Broadly speaking, social scientific knowledge tends to be subjective, while natural scientific knowledge tends to be objective. Let’s take economics, a field of social science, as an example. Most theories are based on the assumption that “humans are ideal.” This is because all individuals have different thoughts and behaviors, and the goal is to explain the most universal social behavior. Based on this assumption, there are two or more theories that explain the behavior of specific humans, such as the Keynesian and monetarist perspectives. Monetarists believe in the efficiency of market forces and therefore argue that the government is not necessary to run the economy efficiently. Keynesians, on the other hand, argue that economic efficiency is maximized when the government intervenes through government policies. The difference between these two theories can be simply explained as a difference in perspective on how to analyze human behavior. Therefore, accuracy in social science is determined by the emotions, reasoning, and intuition of the decision-maker regarding which theory to use. As in the example above, where the Thai government’s decision exacerbated the crisis, unintended consequences can arise.
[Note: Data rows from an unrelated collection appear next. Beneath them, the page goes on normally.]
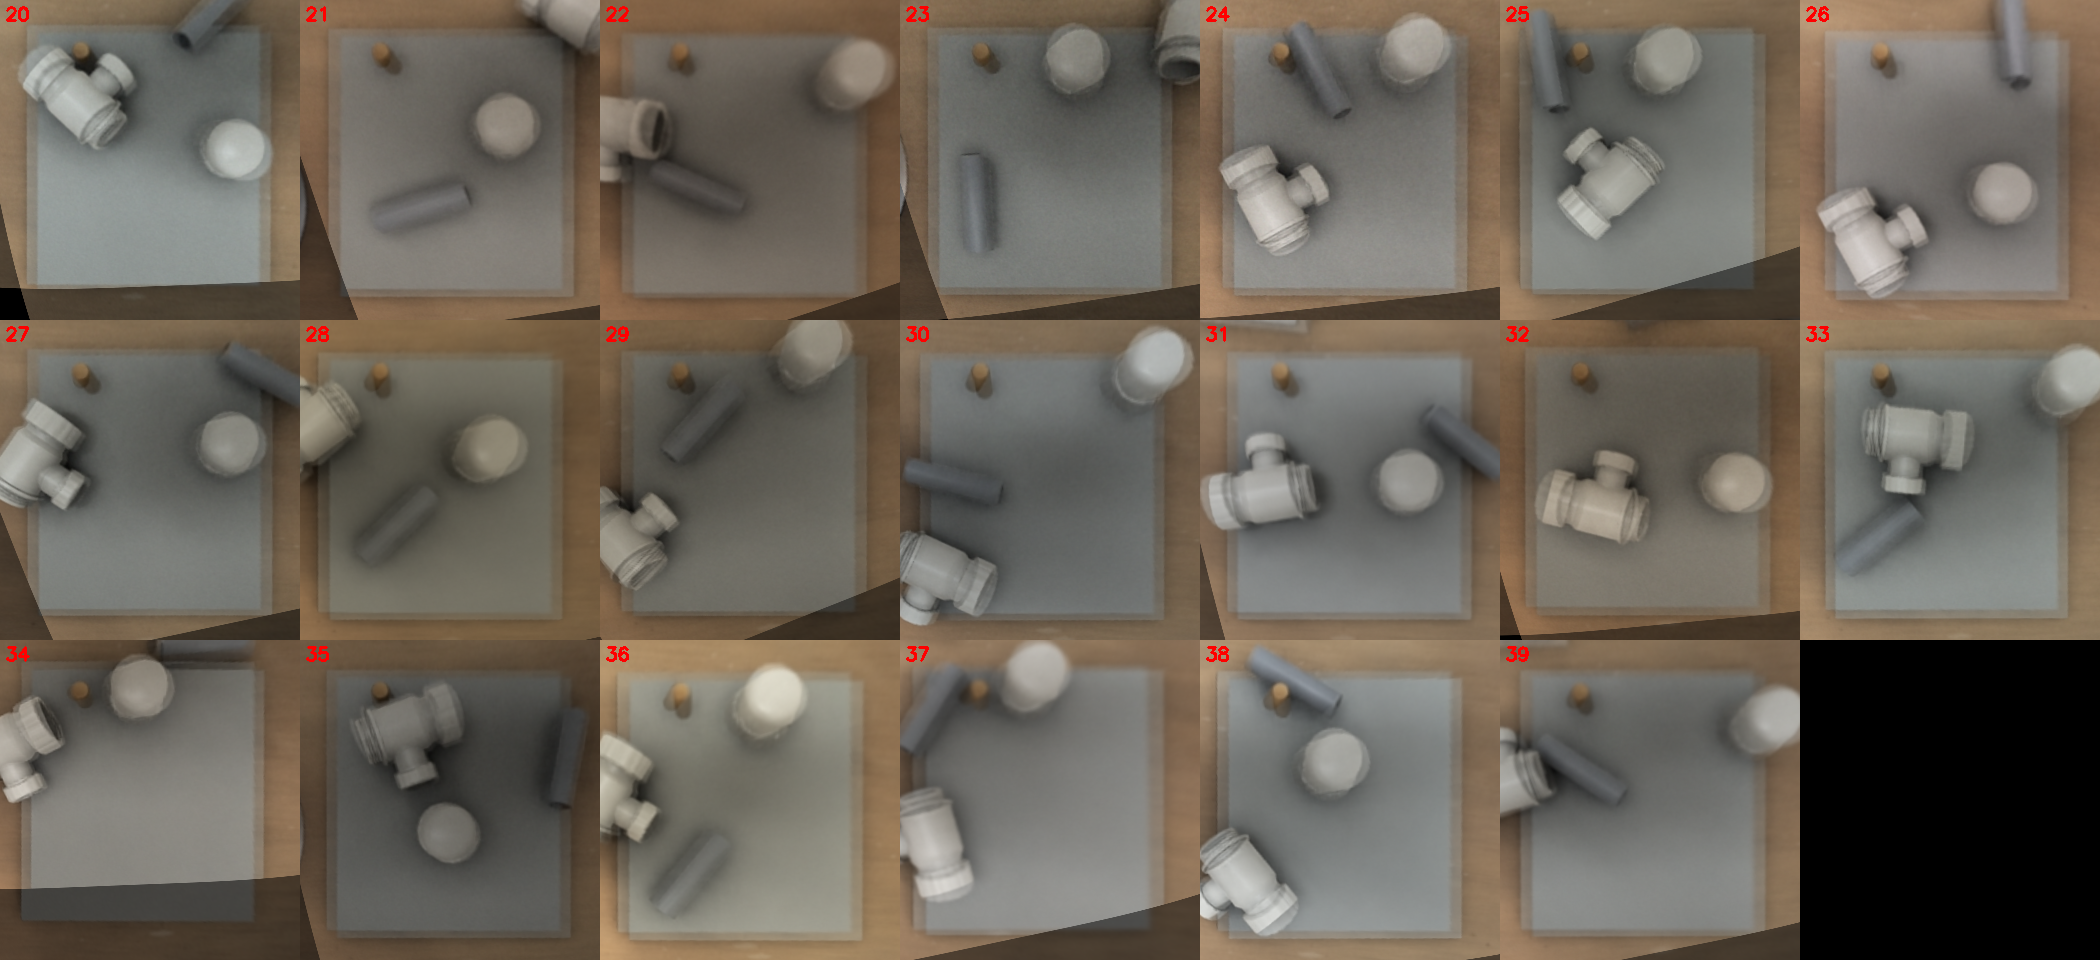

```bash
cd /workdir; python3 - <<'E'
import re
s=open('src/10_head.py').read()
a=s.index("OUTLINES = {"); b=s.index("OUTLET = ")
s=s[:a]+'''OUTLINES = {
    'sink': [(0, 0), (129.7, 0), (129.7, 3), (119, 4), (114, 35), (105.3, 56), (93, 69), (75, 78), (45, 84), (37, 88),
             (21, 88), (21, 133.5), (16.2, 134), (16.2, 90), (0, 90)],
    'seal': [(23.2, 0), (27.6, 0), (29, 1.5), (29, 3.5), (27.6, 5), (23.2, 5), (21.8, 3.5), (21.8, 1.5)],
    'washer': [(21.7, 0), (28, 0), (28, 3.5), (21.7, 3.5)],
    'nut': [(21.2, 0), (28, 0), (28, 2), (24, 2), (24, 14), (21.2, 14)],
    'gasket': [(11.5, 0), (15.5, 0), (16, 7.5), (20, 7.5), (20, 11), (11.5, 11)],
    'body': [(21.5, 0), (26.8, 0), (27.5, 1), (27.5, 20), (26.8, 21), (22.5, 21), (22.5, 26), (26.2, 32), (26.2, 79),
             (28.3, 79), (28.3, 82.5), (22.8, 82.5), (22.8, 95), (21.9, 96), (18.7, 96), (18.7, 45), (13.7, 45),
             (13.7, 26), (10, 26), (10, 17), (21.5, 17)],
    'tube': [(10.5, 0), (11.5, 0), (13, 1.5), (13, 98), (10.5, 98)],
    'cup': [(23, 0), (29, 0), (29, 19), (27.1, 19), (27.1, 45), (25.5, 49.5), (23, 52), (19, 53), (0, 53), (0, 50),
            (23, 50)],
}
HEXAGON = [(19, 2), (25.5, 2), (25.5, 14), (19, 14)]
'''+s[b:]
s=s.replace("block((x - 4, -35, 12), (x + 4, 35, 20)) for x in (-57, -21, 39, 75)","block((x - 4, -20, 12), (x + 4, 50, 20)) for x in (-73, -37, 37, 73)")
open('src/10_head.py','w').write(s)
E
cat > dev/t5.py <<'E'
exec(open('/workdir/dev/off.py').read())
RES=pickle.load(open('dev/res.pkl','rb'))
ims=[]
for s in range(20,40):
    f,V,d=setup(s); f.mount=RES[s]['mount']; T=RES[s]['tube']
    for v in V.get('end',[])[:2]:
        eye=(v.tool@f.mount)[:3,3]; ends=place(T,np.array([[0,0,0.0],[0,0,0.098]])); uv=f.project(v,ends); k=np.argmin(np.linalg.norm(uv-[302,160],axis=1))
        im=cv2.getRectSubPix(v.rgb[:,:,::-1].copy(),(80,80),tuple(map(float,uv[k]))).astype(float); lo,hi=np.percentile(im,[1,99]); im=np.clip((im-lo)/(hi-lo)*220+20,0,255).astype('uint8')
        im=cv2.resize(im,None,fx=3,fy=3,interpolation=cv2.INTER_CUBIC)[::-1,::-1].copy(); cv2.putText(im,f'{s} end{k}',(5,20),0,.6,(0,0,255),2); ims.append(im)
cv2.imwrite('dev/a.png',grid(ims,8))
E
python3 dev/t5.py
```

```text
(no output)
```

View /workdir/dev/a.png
In contrast, theories in natural science are relatively objective. Unlike human behavior, natural phenomena are theorized based on objective standards. For example, Newton’s second law and Darwin’s theory of evolution have been refined through numerous refutations and improvements, establishing themselves as more accurate and reliable knowledge. Ultimately, it can be seen that natural science theories pursue objective knowledge. Therefore, accuracy is determined by the decision-maker’s emotions, reasoning, and intuition regarding which social science theory to use, all integrated into their personal perspective. Therefore, the specific definition of “accuracy” required in social science is “that which has the greatest potential to improve the quality of all humanity,” while in natural science, it is “that which is closest to the truth of nature.” Through this essay, we have examined the trade-off between the simplicity and accuracy of knowledge in detail and reviewed its validity from the perspectives of social science laws and natural science laws.
In conclusion, when knowledge is used to predict actual phenomena, the trade-off between simplicity and accuracy becomes more apparent in both social science and natural science. However, when knowledge is used for the purpose of explanation itself, the trade-off relationship disappears. Furthermore, we have seen that the definitions of “accuracy” required by social science and natural science are also different. Natural science seeks “what is closest to the truth of nature,” while social science seeks “what is most likely to contribute to improving the quality of all humanity.” This reveals that theory aims to generalize and explain the complex reality.